What Crime Did Larry Craig Commit?


I don’t suppose it’s worth asking this question now that Larry Craig has announced his resignation from the U.S. Senate, but I’m wondering exactly when it became illegal to ask someone for sexual favors in a public place.


Yes, soliciting sex in a bathroom – where people tend to feel most vulnerable and in need of privacy – is seedy and shameful, but I’m still not sure that it’s actually illegal.


By now, most of us are familiar with the general direction things were headed in – man solicits sex from man in neighboring stall, the neighbor says yes and the two have sex. If the deed is done in the bathroom stall, I think you’ve got a case for disorderly conduct. If the two go to an airport hotel room, you have consensual sex.


Craig, as we all know, was arrested at the first stage, when he was asking for sex.


To put this in proper context, imagine if the police ran a similar sting in a nightclub, trying to bust people for going out the back door and behind the garbage cans. In Craig’s case, they arrested him for merely asking.


You don’t need to buy Craig’s story about a wide stance, or picking up paper. I don’t know anyone who does. But, criminal cases are built on evidence and not assumptions. In Craig’s case, there is only the assumption that what would have otherwise been consensual sex would have occurred in a public place.


Most of us know why Craig was arrested when he was. From time to time, you run across newspaper reports of police stings in other public places rumored to be regular hangouts for homosexuals looking for somewhere to hook up. These have occurred in parks, rest stops and public bathrooms (hence, Larry Craig’s predicament).


This is, I think, a very predictable result of our double-sided approach to the issue of homosexuality. Most people, when you talk to them, say that they have no problem with what two consenting adults do behind closed doors. Every time some related issue comes up, however, it seems like the prevailing mood is that when behind closed doors, those two consenting adults should be fitting themselves into custom-built closets. You’re free to be who you are, just as long as you don’t do it in public.

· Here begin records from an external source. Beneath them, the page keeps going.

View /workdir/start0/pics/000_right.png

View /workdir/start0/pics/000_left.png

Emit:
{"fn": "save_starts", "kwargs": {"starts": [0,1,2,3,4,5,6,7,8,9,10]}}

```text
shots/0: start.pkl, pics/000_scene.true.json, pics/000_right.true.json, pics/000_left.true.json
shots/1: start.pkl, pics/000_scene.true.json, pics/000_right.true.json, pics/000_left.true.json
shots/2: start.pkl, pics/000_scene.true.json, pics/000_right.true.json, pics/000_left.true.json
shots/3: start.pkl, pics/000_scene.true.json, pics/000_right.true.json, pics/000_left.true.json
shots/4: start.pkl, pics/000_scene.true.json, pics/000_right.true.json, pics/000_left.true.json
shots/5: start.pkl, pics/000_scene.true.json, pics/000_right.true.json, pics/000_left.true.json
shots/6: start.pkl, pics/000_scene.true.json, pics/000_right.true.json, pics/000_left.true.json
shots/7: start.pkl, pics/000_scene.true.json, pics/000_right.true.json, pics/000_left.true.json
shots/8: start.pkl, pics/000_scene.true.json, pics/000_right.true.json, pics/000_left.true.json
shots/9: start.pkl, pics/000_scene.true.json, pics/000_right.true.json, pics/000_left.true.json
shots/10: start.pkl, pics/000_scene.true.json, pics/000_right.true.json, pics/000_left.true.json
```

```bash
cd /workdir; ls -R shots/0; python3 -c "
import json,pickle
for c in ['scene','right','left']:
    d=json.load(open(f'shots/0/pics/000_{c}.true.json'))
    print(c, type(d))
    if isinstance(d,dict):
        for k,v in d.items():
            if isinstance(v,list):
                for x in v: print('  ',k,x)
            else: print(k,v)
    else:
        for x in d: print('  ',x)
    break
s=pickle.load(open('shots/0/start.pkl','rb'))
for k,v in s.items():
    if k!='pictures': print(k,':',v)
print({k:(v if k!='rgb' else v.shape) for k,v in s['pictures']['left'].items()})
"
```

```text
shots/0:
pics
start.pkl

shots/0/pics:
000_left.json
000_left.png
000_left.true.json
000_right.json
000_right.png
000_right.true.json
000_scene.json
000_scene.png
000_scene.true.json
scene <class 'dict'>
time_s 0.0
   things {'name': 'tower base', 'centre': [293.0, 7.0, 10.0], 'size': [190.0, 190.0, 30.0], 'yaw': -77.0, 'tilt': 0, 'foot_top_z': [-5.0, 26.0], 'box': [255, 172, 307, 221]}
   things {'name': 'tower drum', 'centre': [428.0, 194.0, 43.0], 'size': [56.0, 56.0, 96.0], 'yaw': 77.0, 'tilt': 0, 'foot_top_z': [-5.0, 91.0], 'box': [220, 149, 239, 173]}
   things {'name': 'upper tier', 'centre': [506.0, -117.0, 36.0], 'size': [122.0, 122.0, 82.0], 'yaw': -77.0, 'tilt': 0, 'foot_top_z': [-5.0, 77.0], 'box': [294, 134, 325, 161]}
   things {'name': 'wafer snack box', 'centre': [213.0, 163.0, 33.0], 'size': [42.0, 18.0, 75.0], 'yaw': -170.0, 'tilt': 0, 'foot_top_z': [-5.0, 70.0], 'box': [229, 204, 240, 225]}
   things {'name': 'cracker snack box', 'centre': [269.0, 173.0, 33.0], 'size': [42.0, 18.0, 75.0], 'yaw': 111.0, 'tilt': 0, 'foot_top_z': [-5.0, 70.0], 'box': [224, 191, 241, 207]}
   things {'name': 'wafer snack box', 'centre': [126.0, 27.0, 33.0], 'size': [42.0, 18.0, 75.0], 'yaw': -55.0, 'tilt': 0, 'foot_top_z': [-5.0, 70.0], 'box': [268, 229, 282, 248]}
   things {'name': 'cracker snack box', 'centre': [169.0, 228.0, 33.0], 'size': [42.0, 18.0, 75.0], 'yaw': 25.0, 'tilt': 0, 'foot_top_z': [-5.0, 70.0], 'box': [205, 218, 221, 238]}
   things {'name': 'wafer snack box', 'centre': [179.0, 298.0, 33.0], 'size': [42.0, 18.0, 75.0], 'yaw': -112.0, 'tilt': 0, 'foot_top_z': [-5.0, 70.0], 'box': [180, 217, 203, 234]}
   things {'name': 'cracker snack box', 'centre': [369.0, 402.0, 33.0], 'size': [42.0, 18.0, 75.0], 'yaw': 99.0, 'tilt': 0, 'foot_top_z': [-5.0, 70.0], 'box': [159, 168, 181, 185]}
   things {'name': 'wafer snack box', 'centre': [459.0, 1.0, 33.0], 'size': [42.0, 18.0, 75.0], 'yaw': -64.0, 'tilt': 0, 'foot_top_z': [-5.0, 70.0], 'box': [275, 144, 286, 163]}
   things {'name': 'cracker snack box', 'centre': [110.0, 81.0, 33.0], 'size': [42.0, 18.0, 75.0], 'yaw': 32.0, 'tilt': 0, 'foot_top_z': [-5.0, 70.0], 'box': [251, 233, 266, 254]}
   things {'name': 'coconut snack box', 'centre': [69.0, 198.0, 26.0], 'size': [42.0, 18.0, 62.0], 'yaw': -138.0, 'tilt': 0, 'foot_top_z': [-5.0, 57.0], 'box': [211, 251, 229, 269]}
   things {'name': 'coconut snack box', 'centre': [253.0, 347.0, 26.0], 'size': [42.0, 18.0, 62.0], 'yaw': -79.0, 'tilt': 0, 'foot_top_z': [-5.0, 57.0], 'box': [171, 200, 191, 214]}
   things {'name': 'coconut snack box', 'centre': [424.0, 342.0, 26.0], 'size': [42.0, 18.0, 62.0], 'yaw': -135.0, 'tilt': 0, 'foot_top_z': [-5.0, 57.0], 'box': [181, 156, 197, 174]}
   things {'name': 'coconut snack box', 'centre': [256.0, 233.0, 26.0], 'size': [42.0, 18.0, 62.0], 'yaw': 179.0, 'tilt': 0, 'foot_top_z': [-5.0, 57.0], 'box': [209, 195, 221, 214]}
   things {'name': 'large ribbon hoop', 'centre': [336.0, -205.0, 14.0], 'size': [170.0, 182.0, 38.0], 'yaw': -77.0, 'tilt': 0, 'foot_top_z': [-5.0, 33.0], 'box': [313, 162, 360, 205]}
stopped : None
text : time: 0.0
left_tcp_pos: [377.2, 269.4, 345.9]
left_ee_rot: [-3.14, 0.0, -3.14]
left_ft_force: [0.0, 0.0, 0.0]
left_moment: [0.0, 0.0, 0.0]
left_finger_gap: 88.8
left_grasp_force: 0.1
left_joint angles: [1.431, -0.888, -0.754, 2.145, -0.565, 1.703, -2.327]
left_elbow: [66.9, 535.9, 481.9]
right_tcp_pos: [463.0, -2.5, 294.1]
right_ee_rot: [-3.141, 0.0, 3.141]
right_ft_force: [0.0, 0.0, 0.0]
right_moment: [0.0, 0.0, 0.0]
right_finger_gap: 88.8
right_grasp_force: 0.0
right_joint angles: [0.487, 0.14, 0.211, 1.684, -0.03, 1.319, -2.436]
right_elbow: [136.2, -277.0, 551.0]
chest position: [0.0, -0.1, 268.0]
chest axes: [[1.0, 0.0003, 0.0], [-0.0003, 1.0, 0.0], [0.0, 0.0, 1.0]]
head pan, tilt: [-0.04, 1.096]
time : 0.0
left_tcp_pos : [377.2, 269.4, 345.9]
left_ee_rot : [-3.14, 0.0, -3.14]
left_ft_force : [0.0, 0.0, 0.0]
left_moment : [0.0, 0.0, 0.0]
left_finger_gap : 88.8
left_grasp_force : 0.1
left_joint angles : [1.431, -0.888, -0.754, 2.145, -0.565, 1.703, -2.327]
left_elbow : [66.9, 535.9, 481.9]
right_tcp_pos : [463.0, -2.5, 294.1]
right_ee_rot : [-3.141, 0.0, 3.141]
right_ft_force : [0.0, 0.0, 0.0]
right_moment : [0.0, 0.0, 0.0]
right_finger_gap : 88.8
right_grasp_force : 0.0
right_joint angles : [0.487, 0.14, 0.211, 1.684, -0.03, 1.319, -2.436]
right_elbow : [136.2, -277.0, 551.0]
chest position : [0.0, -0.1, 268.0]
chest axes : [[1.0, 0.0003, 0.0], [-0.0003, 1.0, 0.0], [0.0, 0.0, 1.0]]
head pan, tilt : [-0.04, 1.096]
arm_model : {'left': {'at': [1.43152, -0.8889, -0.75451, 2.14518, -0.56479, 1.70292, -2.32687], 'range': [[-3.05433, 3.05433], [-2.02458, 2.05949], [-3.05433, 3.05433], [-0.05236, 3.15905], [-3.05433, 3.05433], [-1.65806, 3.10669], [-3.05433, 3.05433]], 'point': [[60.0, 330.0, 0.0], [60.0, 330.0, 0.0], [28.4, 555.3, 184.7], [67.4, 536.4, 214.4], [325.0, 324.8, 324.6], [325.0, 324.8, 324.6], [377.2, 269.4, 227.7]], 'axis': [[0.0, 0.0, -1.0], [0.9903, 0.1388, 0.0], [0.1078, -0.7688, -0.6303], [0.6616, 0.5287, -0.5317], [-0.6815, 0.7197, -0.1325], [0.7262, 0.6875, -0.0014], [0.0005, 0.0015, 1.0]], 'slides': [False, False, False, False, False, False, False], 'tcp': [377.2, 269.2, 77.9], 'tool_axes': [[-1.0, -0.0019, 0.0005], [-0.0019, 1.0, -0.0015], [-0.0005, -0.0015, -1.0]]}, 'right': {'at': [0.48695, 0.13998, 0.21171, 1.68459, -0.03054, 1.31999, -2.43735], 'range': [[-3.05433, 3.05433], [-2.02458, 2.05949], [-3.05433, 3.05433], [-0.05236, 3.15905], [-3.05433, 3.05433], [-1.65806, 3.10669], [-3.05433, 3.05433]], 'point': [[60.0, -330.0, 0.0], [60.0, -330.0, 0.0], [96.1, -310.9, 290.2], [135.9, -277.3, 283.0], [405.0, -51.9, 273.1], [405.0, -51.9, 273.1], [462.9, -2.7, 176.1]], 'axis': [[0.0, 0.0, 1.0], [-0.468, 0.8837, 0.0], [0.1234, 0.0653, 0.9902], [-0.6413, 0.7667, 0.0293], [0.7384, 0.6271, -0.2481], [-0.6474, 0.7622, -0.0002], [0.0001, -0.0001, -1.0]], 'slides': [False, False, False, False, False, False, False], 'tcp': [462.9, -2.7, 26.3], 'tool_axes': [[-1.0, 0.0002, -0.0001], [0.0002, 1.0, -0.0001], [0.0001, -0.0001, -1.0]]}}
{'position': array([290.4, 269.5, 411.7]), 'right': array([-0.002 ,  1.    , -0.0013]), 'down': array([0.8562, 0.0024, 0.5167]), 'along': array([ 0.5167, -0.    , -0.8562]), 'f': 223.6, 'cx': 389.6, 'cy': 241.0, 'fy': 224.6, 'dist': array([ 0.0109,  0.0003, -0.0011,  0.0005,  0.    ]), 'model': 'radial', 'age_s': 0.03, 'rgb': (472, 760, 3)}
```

Understanding why someone does something does not endorse it, and only means that you can understand the series of events that led to something that you might ultimately think is wrong. Obviously, asking someone in a bathroom stall for sex is wrong. These kinds of activities don’t just violate the law, but when they become apparent, they cause people who want to use a public place for its intended purpose to avoid it. That makes it not just wrong and illegal, but also unfair to everyone else.


Most people, when given the option to either do something that is illegal or do something socially acceptable, will err on the side of acceptability. This could be why you don’t hear of groups of swinging singles using public parks for clandestine hook-ups with members of the opposite sex.


While the topic is raised, the cops in Minneapolis busted a U.S. senator in a sting, which I suppose is a very big deal. Whether he actually broke a law is something that we’ll probably never know because Craig plead guilty (his guilty plea is a constant reminder that truth is not always the product of our criminal justice system).


But, it also raises a couple of questions – how much did the sting cost the department, and can anyone think of a better use of money and police manpower? If the answer to the last one is yes, then perhaps it means that the solution doesn’t rest with the cops and courts, but with society at large.